The upcoming GRC V2 version will introduce real-time monitoring capabilities, enhancing EUSPA’s ability to oversee GNSS services. This evolution will support additional Galileo services, including:
Signal Authentication Service (SAS): Strengthening trust in Galileo signals.
Time Dissemination Service: Enabling precise synchronization for critical infrastructure.
Search and Rescue (SAR): Improving emergency response operations.
Emergency Warning Satellite Service (EWSS): Facilitating public alerts for natural disasters and emergencies.
Key operational improvements in GRC V2 include:
Enhanced monitoring using data from multiple institutions.
Real-time processing for faster user notifications.
Seamless system upgrades without disrupting operations.
Advanced cybersecurity measures integrated into a platform-as-a-service model.
The upgraded GRC is expected to be operational by 2026 without impacting ongoing functions.
Galileo Second Generation Batch#1A satellites. (Image: ESA).
Successful European Cooperation
Galileo is Europe’s civil global satellite navigation constellation and a major success, being the world’s most precise satnav system and offering meter-scale accuracy to more than two billion users around the globe.
The signature of the Financial Framework Partnership Agreement (FFPA) on June 22, 2021, further strengthened effective cooperation between the European Commission (EC), the European Union Agency for the Space Program (EUSPA), and the European Space Agency (ESA) — key to successfully achieving a crucial EU Space Program component like Galileo in the current EU Multi Financial Framework (2021–2028).
The EC is the program manager, with EUSPA acting as the exploitation manager and ESA as the system development prime.
Stable Service Performance
Galileo continues to deliver excellent service performance every month in a safe, secure and seamless manner.
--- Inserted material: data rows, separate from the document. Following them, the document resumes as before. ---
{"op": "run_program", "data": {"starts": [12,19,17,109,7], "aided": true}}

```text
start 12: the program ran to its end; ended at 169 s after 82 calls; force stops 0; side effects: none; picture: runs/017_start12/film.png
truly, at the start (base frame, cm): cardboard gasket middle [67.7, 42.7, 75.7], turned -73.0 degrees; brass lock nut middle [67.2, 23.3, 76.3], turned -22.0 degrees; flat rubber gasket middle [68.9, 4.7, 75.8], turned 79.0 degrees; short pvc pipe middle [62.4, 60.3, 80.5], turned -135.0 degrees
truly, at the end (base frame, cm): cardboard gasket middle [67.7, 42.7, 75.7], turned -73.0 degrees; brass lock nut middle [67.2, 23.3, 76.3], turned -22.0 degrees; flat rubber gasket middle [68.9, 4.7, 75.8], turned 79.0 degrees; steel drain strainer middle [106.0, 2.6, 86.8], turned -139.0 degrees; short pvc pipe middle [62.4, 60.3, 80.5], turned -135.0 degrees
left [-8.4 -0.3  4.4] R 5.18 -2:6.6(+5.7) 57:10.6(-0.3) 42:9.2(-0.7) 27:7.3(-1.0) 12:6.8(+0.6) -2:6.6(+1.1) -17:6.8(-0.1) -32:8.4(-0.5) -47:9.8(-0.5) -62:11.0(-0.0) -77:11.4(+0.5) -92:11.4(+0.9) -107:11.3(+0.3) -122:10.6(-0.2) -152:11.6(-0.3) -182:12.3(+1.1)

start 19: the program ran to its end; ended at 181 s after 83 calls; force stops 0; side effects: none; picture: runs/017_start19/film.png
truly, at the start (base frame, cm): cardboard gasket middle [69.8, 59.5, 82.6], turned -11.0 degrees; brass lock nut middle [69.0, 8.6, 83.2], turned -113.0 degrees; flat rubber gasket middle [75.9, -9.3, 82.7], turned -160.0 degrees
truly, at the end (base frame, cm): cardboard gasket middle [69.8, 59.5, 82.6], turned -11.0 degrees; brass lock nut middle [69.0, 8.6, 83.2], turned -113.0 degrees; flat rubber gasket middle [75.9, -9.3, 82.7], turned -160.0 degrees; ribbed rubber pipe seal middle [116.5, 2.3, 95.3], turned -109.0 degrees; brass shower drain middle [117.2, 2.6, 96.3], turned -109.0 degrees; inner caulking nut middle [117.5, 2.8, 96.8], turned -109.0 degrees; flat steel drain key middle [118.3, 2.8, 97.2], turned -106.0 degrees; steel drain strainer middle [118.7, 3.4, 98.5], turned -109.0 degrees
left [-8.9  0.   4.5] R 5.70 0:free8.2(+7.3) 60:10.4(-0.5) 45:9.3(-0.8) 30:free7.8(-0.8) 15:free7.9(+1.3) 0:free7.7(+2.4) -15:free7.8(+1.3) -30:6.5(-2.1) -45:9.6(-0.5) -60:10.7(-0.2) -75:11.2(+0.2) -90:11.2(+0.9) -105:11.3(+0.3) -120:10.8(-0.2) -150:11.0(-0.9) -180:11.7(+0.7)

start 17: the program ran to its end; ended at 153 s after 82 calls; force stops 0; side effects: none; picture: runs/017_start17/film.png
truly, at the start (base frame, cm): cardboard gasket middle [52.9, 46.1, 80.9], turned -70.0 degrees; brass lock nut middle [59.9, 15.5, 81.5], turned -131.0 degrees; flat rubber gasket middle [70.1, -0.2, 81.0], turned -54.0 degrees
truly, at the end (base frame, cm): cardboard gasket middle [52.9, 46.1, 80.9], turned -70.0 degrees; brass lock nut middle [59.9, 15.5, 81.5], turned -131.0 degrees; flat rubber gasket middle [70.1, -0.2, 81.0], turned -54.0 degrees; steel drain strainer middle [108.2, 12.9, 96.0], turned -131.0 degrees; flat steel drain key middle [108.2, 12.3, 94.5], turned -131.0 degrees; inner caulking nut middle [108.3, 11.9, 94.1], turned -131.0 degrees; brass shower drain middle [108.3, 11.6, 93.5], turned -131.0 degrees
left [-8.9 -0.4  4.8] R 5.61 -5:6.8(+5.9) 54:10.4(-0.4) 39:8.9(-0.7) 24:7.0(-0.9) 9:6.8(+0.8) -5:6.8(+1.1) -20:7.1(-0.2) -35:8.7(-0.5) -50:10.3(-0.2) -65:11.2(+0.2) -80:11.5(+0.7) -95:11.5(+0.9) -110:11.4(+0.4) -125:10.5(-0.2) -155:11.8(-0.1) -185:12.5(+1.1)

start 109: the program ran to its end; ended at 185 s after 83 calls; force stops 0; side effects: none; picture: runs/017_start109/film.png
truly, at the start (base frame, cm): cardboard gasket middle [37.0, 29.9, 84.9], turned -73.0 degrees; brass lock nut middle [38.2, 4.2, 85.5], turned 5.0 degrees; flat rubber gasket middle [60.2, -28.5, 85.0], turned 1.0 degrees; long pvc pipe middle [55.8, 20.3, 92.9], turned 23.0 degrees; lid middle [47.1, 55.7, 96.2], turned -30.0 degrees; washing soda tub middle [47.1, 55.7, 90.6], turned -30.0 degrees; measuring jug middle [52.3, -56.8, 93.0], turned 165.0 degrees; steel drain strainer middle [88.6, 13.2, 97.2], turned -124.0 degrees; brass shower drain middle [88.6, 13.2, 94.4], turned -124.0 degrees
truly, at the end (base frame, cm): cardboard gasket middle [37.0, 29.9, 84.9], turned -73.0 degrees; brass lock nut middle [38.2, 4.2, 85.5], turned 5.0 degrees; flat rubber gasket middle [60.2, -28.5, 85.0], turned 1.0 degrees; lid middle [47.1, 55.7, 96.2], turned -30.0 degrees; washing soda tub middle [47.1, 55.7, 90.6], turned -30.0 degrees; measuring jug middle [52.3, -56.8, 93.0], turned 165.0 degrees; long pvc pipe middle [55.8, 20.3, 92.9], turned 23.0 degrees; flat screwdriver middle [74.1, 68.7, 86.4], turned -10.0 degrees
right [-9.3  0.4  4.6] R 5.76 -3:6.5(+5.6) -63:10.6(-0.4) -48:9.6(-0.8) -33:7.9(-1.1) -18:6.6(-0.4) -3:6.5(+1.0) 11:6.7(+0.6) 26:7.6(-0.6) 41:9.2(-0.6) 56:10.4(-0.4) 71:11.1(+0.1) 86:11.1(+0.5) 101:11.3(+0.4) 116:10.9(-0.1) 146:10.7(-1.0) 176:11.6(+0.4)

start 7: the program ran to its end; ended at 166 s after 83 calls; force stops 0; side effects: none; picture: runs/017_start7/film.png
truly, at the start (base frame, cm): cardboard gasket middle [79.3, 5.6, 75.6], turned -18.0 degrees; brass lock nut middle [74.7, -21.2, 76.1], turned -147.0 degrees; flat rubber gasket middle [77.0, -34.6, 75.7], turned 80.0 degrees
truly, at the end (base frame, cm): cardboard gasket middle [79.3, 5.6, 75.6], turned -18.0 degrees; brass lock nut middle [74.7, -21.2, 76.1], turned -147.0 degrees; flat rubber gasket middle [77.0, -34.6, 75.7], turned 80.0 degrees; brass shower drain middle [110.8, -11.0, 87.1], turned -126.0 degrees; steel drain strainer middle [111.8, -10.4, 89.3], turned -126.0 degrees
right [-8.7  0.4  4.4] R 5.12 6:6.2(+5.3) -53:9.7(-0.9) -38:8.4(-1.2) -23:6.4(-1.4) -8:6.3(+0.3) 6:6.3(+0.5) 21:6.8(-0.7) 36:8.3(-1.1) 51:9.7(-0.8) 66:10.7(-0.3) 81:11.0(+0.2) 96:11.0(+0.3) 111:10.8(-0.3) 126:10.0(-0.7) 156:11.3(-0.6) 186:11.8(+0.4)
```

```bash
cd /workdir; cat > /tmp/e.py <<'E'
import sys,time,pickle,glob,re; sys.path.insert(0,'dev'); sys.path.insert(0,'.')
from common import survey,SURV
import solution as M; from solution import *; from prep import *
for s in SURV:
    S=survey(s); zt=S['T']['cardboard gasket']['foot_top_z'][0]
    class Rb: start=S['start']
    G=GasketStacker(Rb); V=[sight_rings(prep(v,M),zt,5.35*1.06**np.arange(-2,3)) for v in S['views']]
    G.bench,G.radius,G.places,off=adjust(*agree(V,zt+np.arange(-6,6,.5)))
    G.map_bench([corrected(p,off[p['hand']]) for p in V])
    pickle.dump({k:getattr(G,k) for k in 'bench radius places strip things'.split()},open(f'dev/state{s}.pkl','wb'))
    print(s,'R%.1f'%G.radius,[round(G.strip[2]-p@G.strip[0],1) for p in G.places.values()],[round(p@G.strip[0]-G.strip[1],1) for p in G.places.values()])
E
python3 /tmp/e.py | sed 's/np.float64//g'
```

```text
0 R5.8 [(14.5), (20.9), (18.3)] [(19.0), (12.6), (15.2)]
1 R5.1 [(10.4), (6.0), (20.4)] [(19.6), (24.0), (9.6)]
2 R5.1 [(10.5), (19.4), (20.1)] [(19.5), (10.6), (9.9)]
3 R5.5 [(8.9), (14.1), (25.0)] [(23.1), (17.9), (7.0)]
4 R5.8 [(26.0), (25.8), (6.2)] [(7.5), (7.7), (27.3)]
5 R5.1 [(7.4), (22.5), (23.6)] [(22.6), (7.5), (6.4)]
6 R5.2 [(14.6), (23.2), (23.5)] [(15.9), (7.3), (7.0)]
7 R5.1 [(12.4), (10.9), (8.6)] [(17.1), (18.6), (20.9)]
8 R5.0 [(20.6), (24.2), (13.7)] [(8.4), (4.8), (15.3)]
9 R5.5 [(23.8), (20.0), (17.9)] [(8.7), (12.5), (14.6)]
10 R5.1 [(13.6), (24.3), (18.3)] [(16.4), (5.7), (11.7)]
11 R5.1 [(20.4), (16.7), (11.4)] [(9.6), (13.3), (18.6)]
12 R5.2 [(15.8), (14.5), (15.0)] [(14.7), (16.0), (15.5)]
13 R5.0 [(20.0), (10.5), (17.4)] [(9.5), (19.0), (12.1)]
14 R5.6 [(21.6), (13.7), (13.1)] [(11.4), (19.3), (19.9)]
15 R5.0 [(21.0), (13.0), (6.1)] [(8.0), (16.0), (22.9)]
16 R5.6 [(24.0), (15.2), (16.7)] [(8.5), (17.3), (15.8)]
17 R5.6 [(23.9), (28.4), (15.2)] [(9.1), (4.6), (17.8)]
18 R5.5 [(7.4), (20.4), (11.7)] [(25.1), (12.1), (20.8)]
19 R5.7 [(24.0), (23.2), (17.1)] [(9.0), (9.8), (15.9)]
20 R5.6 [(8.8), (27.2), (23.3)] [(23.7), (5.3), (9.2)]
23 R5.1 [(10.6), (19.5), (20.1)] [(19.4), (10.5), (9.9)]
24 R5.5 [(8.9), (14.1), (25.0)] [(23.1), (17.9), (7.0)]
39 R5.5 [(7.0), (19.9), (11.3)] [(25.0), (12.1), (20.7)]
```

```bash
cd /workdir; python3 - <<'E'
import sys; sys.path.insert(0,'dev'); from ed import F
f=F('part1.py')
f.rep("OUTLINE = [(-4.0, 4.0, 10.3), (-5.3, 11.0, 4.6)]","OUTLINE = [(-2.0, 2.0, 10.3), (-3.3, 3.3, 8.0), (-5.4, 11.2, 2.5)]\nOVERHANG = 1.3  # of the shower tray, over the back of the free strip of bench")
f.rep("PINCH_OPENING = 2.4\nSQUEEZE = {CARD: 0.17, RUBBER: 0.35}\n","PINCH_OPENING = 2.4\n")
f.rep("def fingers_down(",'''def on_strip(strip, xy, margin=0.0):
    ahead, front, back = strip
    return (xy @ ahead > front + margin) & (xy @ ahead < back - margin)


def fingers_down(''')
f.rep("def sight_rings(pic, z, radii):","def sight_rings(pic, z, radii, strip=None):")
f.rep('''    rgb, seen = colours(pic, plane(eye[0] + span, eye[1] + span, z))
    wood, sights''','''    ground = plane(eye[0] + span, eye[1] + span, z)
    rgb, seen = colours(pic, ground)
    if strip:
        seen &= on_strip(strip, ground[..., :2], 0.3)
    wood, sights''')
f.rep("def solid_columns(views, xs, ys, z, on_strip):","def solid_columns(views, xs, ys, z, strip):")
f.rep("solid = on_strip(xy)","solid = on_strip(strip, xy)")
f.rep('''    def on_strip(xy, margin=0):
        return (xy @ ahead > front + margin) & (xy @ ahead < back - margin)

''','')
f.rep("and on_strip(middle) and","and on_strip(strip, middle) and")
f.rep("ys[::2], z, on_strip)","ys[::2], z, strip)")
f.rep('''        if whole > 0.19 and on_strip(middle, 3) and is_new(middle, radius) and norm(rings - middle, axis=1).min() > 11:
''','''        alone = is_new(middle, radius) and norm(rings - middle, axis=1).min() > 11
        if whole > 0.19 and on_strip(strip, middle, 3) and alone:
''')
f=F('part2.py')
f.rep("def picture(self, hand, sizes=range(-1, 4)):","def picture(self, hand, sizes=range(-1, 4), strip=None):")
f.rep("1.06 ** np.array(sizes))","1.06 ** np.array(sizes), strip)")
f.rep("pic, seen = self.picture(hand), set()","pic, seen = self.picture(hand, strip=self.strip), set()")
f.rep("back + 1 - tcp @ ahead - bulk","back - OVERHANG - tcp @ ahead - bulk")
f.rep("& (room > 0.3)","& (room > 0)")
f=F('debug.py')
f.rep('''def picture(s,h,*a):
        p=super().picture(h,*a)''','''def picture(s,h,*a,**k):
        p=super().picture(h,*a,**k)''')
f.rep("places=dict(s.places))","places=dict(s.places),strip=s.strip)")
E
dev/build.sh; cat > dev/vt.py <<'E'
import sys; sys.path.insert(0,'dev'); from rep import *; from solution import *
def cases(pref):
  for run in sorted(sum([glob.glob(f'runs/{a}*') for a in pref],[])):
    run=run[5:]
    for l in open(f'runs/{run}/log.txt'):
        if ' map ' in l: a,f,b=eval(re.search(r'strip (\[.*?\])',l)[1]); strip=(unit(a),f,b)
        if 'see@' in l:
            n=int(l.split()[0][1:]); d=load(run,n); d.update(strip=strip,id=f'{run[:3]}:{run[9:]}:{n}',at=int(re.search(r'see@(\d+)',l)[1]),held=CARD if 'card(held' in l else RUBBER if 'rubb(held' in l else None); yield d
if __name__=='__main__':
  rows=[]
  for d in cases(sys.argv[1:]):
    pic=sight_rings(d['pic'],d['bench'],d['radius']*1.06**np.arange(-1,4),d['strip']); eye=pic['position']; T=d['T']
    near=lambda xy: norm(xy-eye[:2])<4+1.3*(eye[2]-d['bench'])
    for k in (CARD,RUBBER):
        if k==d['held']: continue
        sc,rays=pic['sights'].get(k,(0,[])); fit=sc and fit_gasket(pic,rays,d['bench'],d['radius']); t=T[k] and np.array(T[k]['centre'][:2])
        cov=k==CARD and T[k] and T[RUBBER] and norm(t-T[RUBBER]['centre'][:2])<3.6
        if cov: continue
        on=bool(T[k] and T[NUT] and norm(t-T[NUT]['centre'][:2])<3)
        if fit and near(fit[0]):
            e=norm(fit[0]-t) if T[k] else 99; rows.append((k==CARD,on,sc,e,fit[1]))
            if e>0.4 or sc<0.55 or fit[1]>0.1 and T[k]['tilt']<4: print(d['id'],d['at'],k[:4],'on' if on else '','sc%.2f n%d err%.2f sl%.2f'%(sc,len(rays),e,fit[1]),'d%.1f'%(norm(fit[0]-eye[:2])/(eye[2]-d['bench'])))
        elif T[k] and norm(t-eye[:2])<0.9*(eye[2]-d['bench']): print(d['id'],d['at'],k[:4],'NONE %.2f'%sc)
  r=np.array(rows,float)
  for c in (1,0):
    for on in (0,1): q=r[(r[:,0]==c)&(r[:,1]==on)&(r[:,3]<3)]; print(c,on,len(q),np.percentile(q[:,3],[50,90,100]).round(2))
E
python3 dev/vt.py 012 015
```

Delivery of Galileo services is managed by EUSPA, as the Galileo service provider, with industrial partner SpaceOpal, the Galileo service operator prime contractor. The performance of Galileo services is independently monitored by the Galileo Reference Center (GRC) and regularly published on the GNSS Service Center (GSC) web portal at www.gsc-europa.eu — both agencies were developed by GMV. The security of the Galileo System is monitored by the Galileo Security Monitoring Centers (GSMC), operated by EUSPA.
With 22 satellites in service, the open service is already delivering more than 99% availability of PDOP <= 6 worldwide. This, together with the excellent ranging accuracy, suggests that most Galileo dual-frequency users are typically experiencing positioning accuracy in the order of only 2 to 3 meters.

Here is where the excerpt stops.